«Dans la mentalité des gens, le psoriasis est une maladie banale, si bien que même certains médecins ne prennent pas au sérieux leurs patients qui en sont atteints», déplore le dermatologue Yves Poulin qui, à Québec, soigne de 2 000 à 3 000 personnes atteintes, celles-ci comptant pour 80% de sa clientèle.

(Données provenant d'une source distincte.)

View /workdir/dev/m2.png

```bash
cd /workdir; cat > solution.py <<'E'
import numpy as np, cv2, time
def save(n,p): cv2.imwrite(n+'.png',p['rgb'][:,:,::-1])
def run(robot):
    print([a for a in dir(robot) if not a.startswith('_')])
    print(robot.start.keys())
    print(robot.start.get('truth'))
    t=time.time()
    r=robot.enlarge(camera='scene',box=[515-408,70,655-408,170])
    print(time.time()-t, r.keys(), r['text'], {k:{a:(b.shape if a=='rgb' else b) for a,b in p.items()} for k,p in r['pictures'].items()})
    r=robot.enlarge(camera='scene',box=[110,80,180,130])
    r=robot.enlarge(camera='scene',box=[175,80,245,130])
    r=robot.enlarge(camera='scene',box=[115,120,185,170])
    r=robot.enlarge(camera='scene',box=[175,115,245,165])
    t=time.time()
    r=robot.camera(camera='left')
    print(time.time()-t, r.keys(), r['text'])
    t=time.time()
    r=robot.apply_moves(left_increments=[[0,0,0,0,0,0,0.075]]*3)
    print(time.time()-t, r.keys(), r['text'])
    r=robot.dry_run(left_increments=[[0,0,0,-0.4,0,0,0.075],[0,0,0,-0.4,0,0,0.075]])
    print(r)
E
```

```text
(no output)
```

Certains pensent que ce n’est qu’une maladie de peau ou encore un problème psychologique. «Ce qui est faux, assure le Dr Poulin. C’est une maladie beaucoup plus sérieuse, invalidante et dérangeante.» Il a reçu des lettres de conjoints et de conjointes qui trouvent très difficile de vivre avec quelqu’un qui veut se cacher tout le temps, qui refuse de sortir l’été et dont une partie de la peau s’effrite au point de laisser une espèce de farine dans les draps… Un important sondage, mené au printemps auprès de 1 300 Canadiens atteints d’une forme modérée à grave de psoriasis, révèle justement à quel point les patients souhaitent plus de soutien et d’information.
Manifestations
Le psoriasis frappe typiquement, mais pas exclusivement, à deux moments de la vie: autour de 28 ans et dans la cinquantaine. Cette maladie chronique cyclique survient, puis disparaît pour un moment plus ou moins long, et réapparaît sans crier gare. Les poussées durent des semaines, des mois, voire des années.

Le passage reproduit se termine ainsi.